Towards a formula for the Euler $\phi$ function? 
*

*$\Phi_n(1)$ and $\Phi_n(-1)$ for the cyclotomic polynomials are well-known.
I am now looking for
$$\Phi_n(i)$$ and/or $$\Phi_n(-i)$$ with $i$ the complex unit.

*The reason is :  
I suppose it is true that $(1-i)^{\phi(n)}\Phi_n(i)$ is either zero or of the form
$$(-1)^{f(n)}2^{g(n)}$$ for some rational valued functions. 
Just now $f(n)$ and $g(n)$ are unknown to me. But if all calculations would succeed
by taking logarithms $\phi(n)$ may perhaps be calculated.
The ideas behind that rely on the polynomials defined by William E Heierman published   on his Web Site. 
 A: After a long thought, my conjecture is instead the following. Let $\nu=\nu_2(n)$, $\omega_1$ be the number of distinct prime numbers $\equiv 1\pmod{4}$ that divide $n$, $\omega_3$ be the number of distinct prime numbers $\equiv 3\pmod{4}$ that divide $n$. I claim:
$$\begin{array}{rl}\textbf{If...}&\textbf{then...}\\
n=2&\Phi_n(i)=1+i\\
n=4&\Phi_n(i)=0\\
n=2^{k},k\geq 2&\Phi_n(i)=2\\
n=4p&\Phi_n(i)=p\\
\omega_1\geq 1,n\neq 4p & \Phi_n(i)=1\\
\nu\geq 3&\Phi_n(i)=1\\
\omega_3\geq 3&\Phi_n(i)=1\\
\omega_1=0,\omega_3=1,\nu=0&\Phi_n(i)=i\\
\omega_1=0,\omega_3=1,\nu=1&\Phi_n(i)=-i\\
\omega_1=0,\omega_3=2,\nu<2&\Phi_n(i)=-1\\
\omega_1=0,\omega_3=2,\nu=2&\Phi_n(i)=1.\\
\end{array}$$
Please check this conjecture.
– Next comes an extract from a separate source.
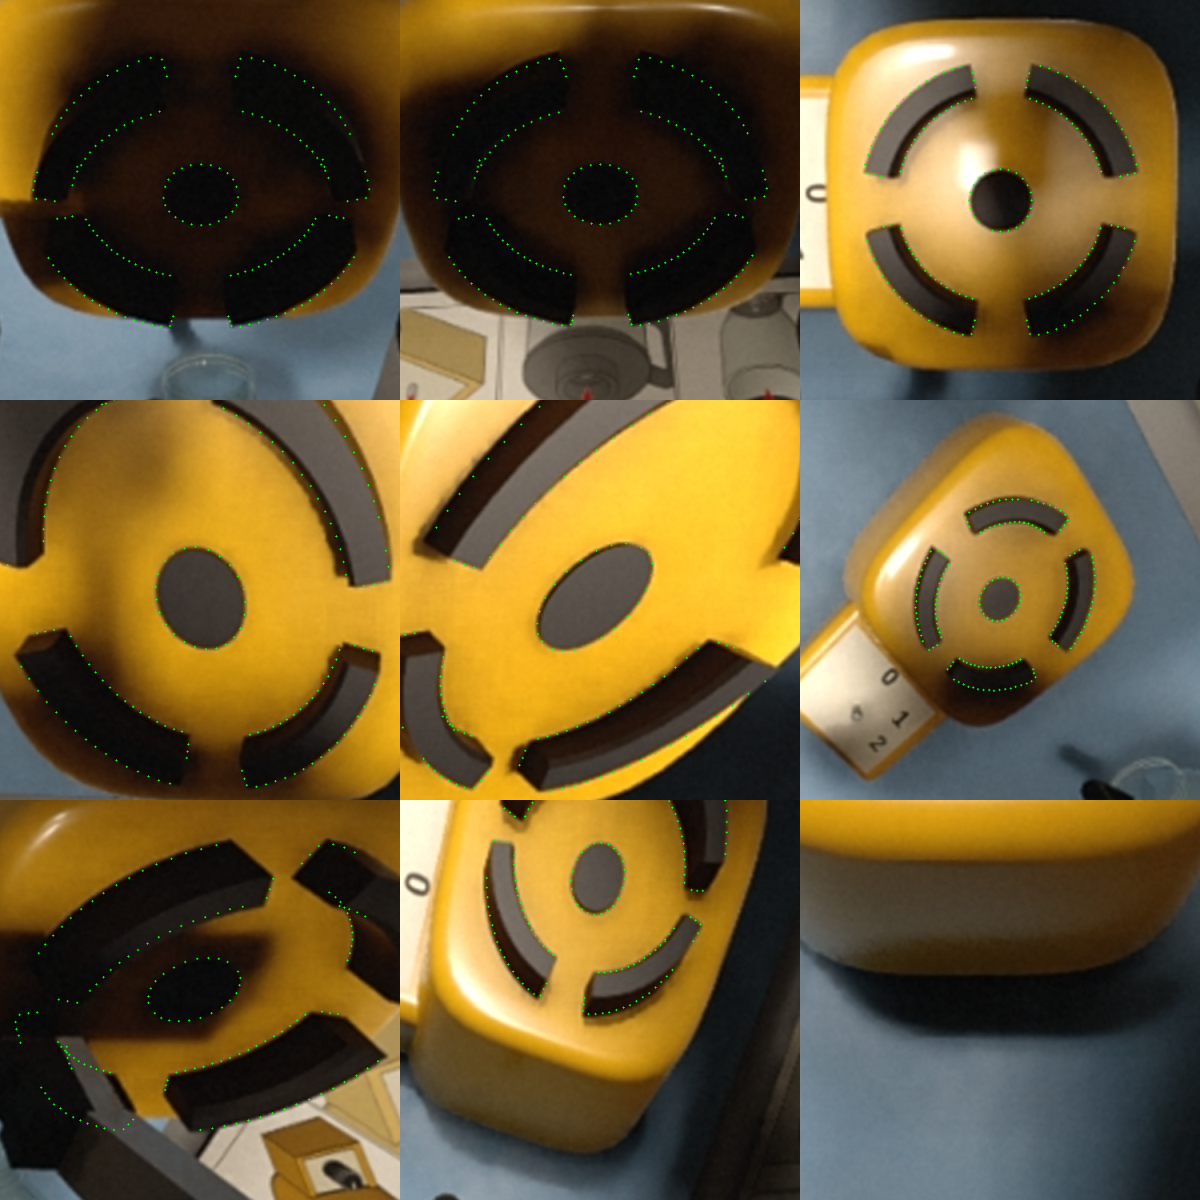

I am too lazy now to prove that it holds in virtue of:
$$\Phi_n(i)=\prod_{d\mid n}\left(i^{n/d}-1\right)^{\mu(d)}$$
by an induction depending on eleven different cases, but I can find somewhere the strength to do my math if this is really useful.
A: I made a calculation for $n\ge 3$ and get
$$\prod_{E_n}\cos\left(\frac{k\pi}{n}\right)=\frac{\Phi_n(-1)}{2^{\phi(n)}}$$
This formula may be totally wrong at this moment.
I have not the CAS Mathematica available and also not the programming skills to check it by other CAS freely available.
A: I recalculated the formula and it is indeed  
$$\prod_{E_n}\cos\left(\frac{k\pi}{n}\right)=(-1)^{\frac{\phi(n)}{2}}\frac{\Phi_n(-1)}{2^{\phi(n)}}$$
for $n>2$. Taking absolute values on both sides allows one then to calculate $\phi(n)$.